Johansson urged members to conclude long-running negotiations to adopt new EU-wide migration rules and to assist Ukrainians who wished to return home but maintain their temporary residence status in the EU.
More than 8 million people have fled Ukraine since the start of the war, according to the United Nations refugee agency, and nearly 5 million have registered for EU temporary protection or similar national protection schemes in Europe.
Bartosz Grodecki, the Polish deputy interior minister, whose country has taken in the most refugees traveling westward since the start of the war, said his government was prepared to receive more people who could be displaced by a widely anticipated spring offensive by Russian forces in Ukraine.
“We have this contingency planning,” Grodecki told the AP. “I hope that it will not be necessary ... [but] we’ve been trained, planned properly, and we know how to be prepared.”
European Union leaders have given the green light to a plan to provide Ukraine with about $18 billion in financial support over the next year.

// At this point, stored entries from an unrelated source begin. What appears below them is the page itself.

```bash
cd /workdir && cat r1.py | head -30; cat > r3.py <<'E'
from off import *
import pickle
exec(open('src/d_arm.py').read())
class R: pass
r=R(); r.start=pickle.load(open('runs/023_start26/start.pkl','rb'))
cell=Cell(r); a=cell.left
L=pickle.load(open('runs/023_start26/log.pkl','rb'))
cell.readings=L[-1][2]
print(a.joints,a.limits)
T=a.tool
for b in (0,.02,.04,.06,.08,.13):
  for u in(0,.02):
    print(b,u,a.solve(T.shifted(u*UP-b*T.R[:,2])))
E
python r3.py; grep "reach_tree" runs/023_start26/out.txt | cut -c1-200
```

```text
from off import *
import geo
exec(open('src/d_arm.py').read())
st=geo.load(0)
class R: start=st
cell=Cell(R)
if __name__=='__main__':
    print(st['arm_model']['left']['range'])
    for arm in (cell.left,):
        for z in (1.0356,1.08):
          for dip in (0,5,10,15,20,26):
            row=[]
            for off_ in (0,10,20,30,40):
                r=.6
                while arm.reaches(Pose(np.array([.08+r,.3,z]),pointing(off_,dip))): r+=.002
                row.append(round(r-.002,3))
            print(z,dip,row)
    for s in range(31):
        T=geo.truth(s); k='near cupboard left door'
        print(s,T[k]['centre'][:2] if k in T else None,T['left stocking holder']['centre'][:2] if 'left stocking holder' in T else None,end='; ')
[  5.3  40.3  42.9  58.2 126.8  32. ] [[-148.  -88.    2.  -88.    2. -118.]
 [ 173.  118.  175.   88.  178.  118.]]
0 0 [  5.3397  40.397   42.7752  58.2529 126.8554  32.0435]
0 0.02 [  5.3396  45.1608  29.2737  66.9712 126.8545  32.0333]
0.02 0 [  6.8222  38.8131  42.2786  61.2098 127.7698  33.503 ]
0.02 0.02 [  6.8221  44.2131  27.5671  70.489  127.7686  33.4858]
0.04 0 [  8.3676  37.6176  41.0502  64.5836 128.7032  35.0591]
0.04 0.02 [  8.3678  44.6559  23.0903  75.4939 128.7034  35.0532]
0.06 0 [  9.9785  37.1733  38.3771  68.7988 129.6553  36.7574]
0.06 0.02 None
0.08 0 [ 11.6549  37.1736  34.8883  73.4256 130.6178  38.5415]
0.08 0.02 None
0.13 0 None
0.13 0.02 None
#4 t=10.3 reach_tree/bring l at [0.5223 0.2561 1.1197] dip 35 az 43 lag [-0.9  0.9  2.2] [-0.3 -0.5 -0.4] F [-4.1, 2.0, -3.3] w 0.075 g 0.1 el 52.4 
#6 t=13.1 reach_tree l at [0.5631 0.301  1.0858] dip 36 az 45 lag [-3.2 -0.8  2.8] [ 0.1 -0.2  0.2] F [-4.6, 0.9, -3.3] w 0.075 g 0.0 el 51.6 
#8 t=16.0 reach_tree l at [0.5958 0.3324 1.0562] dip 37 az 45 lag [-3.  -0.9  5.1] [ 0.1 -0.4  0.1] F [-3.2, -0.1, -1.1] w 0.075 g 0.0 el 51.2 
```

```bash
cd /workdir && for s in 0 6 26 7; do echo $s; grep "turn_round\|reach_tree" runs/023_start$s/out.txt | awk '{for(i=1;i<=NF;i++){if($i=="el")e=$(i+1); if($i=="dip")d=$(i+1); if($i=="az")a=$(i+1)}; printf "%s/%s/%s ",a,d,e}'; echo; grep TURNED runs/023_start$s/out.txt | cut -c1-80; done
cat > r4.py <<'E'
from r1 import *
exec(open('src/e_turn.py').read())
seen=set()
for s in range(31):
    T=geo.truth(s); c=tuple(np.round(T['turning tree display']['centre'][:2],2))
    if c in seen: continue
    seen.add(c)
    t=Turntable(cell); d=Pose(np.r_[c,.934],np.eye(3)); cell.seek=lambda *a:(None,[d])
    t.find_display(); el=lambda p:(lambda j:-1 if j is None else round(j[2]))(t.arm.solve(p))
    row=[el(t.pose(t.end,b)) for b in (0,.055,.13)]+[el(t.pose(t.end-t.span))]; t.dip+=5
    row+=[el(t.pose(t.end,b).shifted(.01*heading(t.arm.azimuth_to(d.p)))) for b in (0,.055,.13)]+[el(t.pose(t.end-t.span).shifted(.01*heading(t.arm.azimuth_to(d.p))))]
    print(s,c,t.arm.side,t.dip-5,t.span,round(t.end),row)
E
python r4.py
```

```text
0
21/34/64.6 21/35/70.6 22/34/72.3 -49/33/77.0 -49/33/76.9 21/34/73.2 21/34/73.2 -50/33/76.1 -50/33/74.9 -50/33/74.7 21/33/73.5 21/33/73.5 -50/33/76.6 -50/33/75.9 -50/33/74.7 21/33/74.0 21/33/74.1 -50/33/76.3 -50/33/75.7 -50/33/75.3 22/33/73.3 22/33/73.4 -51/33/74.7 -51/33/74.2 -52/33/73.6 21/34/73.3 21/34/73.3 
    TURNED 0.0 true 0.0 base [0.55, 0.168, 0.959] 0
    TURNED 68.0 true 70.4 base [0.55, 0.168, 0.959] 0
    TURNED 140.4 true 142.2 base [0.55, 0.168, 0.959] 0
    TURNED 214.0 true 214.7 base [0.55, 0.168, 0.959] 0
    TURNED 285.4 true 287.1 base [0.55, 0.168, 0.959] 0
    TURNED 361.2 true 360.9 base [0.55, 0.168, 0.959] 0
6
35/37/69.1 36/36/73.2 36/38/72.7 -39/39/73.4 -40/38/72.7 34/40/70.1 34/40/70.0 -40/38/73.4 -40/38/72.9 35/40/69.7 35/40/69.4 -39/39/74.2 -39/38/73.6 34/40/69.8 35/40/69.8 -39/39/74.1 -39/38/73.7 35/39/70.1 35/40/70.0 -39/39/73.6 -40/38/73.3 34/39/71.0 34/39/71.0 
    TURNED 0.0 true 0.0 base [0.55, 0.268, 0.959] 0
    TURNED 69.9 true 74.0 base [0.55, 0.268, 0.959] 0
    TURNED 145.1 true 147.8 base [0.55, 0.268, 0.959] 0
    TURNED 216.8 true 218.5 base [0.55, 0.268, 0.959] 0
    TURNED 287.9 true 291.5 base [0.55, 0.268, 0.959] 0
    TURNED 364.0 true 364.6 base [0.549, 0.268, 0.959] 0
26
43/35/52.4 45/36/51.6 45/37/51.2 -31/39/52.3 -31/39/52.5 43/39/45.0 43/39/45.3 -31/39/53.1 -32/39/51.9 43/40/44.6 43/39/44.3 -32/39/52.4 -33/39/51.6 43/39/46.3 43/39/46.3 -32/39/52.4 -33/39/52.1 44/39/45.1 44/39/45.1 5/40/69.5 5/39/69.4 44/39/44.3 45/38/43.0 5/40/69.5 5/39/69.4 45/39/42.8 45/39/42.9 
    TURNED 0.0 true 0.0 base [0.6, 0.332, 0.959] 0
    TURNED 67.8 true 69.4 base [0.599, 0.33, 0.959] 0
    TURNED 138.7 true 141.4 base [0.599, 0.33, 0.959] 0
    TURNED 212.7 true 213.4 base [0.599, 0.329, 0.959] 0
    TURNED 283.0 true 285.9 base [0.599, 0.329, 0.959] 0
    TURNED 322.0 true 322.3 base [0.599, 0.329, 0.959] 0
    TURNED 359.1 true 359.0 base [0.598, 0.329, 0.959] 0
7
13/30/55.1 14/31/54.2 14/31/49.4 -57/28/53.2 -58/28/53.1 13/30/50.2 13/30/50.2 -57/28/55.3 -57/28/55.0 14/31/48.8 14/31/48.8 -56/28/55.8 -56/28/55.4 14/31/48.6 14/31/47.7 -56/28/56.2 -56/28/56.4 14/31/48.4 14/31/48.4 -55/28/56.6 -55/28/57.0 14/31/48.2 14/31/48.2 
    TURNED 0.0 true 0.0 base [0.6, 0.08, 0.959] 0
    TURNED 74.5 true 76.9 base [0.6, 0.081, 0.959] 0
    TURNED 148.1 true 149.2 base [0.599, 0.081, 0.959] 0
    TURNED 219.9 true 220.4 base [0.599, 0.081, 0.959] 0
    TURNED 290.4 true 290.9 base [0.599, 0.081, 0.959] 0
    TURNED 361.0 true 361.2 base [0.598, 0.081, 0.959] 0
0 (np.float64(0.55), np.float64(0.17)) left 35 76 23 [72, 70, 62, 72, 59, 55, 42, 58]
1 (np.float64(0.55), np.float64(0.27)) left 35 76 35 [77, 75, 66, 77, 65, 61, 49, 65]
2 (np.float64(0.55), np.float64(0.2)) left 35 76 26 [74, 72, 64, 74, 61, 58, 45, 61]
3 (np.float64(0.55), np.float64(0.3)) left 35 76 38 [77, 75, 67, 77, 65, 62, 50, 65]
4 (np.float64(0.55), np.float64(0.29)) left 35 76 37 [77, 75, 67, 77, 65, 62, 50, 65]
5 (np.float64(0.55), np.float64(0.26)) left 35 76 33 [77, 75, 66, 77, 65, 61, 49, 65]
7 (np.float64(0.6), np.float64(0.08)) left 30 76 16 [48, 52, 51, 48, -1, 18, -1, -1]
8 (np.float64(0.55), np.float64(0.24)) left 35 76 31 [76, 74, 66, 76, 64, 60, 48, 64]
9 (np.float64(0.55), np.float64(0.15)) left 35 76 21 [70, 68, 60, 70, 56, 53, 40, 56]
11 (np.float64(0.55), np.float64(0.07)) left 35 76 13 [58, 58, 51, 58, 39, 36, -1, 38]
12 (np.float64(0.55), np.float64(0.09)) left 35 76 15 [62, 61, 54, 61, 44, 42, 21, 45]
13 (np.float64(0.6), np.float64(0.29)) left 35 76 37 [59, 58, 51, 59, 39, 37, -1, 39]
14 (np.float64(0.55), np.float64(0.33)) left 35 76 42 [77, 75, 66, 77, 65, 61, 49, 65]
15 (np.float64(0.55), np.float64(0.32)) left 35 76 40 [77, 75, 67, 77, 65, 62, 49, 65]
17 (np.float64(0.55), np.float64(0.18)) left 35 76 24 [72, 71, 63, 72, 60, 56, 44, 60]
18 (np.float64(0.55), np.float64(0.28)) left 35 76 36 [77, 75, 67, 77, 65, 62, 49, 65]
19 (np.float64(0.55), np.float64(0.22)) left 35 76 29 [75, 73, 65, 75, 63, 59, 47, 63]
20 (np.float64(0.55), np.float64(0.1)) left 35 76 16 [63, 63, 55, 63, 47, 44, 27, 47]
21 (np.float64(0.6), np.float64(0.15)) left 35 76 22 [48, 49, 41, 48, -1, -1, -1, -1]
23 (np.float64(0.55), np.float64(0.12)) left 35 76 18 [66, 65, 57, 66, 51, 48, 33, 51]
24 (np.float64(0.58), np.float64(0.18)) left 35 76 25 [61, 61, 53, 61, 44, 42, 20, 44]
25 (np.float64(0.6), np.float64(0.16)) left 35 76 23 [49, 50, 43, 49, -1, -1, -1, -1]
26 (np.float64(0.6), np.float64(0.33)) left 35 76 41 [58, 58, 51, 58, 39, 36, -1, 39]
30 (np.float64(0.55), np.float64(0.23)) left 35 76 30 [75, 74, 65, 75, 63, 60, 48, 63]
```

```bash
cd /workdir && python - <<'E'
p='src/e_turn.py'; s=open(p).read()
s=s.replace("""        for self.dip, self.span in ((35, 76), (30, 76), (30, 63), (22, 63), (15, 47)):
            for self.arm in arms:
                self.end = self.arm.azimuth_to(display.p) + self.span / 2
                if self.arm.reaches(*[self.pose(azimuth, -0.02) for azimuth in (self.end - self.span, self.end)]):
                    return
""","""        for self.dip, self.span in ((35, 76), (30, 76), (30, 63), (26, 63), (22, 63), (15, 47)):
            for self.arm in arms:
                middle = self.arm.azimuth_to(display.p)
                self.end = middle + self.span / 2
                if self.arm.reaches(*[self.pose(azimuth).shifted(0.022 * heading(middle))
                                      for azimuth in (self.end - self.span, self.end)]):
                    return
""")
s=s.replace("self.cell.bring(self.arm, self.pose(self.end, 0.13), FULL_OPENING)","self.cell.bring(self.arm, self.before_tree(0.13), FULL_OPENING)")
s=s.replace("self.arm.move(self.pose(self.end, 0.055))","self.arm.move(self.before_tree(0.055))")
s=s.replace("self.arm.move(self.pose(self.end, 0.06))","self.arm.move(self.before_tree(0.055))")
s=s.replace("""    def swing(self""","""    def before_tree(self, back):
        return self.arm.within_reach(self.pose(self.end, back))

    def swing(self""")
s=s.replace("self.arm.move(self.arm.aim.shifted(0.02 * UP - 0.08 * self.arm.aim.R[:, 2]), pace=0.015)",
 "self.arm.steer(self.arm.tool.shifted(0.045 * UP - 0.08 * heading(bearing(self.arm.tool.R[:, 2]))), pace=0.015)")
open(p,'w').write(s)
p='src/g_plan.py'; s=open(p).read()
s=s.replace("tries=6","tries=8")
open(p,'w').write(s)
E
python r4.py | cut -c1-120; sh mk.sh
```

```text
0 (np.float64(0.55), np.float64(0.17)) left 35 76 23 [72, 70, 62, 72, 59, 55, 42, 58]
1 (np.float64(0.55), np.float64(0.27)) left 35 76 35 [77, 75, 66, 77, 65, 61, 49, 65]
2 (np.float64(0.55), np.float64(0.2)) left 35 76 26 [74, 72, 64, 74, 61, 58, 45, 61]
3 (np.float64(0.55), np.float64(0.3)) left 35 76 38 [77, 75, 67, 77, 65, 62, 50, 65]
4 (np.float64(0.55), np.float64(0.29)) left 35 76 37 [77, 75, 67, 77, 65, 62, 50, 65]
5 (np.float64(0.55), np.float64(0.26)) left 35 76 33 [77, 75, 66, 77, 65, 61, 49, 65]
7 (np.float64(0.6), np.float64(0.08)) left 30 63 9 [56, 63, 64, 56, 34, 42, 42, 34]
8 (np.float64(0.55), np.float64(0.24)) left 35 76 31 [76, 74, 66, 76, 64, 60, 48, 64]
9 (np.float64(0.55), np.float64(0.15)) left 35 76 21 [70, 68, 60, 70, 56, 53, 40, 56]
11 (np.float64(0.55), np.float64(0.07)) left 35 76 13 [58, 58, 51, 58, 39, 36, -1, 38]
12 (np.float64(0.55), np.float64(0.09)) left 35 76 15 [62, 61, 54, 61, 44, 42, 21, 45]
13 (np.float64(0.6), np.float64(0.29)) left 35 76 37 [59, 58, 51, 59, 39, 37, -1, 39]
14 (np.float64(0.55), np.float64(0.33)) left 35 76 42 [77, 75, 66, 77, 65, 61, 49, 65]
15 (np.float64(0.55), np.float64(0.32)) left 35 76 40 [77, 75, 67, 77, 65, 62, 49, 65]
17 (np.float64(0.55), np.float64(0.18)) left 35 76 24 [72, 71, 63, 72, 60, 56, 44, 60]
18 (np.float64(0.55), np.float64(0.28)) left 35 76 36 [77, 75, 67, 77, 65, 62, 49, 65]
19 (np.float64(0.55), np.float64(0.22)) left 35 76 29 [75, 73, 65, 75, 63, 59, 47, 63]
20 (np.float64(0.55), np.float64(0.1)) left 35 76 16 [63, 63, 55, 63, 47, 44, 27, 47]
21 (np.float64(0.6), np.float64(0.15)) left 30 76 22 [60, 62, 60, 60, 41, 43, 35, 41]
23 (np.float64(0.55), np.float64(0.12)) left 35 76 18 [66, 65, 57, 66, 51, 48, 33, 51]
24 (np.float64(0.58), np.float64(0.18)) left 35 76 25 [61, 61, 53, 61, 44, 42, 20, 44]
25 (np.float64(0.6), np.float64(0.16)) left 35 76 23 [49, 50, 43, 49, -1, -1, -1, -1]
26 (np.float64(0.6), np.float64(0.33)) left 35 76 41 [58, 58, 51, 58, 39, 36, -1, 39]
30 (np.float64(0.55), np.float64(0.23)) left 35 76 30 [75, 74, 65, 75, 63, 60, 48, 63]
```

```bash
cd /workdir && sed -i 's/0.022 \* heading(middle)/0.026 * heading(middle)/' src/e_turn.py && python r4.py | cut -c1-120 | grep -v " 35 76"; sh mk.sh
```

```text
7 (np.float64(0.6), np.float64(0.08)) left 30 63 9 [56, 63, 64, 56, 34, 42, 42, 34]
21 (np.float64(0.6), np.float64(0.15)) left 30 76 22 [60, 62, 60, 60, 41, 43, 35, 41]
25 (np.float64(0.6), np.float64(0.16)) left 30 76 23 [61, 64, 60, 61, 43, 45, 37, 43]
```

Margaritis Schinas, the EU Commission vice president, said Russian President Vladimir Putin had failed in an effort to divide EU countries by applying pressure through high energy prices and migration.
“This is a sad anniversary, but it’s also an opportunity to draw some lessons from these horrible 12 months we’re leaving behind,” Schinas told the AP.
“And as far as [refugees from] Ukraine are concerned, the figures are stable,” he said.
Schinas added that he didn’t think it was “automatic” that refugee numbers would increase in the coming months.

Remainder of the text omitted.